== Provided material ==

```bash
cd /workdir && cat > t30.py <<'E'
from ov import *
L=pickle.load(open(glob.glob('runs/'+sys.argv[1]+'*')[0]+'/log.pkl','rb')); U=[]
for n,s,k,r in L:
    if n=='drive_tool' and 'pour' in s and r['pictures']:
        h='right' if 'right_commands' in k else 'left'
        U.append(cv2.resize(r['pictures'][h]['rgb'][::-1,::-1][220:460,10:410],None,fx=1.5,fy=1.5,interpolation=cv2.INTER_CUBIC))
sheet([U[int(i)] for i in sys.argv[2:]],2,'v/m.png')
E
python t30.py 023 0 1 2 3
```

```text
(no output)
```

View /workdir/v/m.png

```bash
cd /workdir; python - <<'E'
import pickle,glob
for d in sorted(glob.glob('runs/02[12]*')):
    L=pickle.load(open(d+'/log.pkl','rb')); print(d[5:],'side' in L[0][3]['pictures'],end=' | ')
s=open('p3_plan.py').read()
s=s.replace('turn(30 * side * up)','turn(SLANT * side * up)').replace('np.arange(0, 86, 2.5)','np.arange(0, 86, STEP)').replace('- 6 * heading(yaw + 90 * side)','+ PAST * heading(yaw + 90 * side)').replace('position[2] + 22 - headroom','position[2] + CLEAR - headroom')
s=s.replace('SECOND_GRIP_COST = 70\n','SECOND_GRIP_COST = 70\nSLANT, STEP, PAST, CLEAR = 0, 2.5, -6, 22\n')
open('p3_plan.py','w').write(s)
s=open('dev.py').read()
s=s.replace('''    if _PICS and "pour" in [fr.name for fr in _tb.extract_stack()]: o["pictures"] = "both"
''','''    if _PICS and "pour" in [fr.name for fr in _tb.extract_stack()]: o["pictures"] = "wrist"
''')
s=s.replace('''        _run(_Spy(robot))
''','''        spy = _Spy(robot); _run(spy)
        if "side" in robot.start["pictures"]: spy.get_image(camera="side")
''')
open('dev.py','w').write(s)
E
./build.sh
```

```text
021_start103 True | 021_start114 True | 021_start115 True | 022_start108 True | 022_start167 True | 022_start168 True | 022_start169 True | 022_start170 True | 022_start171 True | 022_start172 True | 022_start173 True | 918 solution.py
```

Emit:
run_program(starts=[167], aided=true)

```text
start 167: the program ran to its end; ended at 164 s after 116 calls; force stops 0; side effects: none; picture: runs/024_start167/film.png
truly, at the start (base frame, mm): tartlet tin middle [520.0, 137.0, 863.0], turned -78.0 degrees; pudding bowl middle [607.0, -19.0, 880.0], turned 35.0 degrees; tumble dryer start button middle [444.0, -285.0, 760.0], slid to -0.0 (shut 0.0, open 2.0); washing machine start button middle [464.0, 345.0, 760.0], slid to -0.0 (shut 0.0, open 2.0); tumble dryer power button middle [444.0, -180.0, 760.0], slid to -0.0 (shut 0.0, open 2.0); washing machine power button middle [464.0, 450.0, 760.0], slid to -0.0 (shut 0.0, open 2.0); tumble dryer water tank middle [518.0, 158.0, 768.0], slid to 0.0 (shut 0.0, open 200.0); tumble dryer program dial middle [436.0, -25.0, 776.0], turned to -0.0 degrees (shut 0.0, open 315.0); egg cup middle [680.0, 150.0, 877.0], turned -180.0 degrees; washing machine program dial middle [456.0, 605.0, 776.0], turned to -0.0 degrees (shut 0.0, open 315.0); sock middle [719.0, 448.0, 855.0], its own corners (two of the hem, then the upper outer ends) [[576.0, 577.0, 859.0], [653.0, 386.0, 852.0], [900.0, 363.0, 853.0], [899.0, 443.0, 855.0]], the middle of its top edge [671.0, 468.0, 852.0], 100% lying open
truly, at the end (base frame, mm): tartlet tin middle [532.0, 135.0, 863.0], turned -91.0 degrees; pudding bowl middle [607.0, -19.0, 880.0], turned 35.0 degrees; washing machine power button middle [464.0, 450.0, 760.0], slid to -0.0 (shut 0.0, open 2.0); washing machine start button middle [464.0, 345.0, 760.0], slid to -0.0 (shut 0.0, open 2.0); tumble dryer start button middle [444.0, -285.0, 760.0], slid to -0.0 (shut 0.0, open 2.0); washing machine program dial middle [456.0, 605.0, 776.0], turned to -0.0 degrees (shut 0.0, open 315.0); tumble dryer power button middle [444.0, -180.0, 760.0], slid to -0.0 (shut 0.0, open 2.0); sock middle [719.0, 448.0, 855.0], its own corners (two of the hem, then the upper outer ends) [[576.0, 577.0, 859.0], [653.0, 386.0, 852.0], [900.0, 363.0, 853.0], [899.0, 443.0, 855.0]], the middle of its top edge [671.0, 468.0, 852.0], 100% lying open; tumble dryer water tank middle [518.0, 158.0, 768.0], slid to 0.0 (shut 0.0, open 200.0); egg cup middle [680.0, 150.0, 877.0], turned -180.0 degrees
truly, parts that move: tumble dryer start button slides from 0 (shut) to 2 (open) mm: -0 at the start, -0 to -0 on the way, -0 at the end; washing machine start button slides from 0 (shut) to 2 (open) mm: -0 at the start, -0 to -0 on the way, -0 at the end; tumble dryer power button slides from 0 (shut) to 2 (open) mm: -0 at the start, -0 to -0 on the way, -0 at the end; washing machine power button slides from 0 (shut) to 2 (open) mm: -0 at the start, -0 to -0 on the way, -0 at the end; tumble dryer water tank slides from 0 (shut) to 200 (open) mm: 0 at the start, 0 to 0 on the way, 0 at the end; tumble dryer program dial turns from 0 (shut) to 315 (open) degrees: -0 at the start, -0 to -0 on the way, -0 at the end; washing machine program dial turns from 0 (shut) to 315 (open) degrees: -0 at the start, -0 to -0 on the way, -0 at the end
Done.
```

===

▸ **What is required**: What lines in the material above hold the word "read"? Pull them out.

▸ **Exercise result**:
s=open('p3_plan.py').read()
s=open('dev.py').read()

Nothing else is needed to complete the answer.